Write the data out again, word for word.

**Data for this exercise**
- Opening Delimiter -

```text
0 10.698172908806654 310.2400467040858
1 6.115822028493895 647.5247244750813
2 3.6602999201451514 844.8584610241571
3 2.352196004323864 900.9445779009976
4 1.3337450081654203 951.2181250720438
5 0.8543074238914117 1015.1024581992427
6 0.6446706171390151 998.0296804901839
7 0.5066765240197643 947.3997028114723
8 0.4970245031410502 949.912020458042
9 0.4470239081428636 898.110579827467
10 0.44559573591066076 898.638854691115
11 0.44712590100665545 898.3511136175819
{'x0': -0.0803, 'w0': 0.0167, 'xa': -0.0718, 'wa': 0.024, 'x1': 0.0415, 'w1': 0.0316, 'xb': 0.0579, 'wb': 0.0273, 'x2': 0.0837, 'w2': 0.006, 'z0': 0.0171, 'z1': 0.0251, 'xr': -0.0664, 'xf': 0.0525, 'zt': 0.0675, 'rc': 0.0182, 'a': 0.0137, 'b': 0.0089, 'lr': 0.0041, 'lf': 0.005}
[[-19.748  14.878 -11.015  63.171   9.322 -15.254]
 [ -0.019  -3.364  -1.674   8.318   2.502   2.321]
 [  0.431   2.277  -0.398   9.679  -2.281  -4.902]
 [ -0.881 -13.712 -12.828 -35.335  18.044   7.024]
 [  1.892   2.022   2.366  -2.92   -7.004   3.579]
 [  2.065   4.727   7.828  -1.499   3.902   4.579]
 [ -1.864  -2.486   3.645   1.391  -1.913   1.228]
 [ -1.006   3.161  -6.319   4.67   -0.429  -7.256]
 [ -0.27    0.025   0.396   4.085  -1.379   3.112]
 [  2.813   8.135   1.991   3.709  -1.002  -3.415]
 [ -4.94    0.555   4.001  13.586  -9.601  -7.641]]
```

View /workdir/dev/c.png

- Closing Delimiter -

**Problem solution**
```text
0 10.698172908806654 310.2400467040858
1 6.115822028493895 647.5247244750813
2 3.6602999201451514 844.8584610241571
3 2.352196004323864 900.9445779009976
4 1.3337450081654203 951.2181250720438
5 0.8543074238914117 1015.1024581992427
6 0.6446706171390151 998.0296804901839
7 0.5066765240197643 947.3997028114723
8 0.4970245031410502 949.912020458042
9 0.4470239081428636 898.110579827467
10 0.44559573591066076 898.638854691115
11 0.44712590100665545 898.3511136175819
{'x0': -0.0803, 'w0': 0.0167, 'xa': -0.0718, 'wa': 0.024, 'x1': 0.0415, 'w1': 0.0316, 'xb': 0.0579, 'wb': 0.0273, 'x2': 0.0837, 'w2': 0.006, 'z0': 0.0171, 'z1': 0.0251, 'xr': -0.0664, 'xf': 0.0525, 'zt': 0.0675, 'rc': 0.0182, 'a': 0.0137, 'b': 0.0089, 'lr': 0.0041, 'lf': 0.005}
[[-19.748  14.878 -11.015  63.171   9.322 -15.254]
 [ -0.019  -3.364  -1.674   8.318   2.502   2.321]
 [  0.431   2.277  -0.398   9.679  -2.281  -4.902]
 [ -0.881 -13.712 -12.828 -35.335  18.044   7.024]
 [  1.892   2.022   2.366  -2.92   -7.004   3.579]
 [  2.065   4.727   7.828  -1.499   3.902   4.579]
 [ -1.864  -2.486   3.645   1.391  -1.913   1.228]
 [ -1.006   3.161  -6.319   4.67   -0.429  -7.256]
 [ -0.27    0.025   0.396   4.085  -1.379   3.112]
 [  2.813   8.135   1.991   3.709  -1.002  -3.415]
 [ -4.94    0.555   4.001  13.586  -9.601  -7.641]]
```

View /workdir/dev/c.png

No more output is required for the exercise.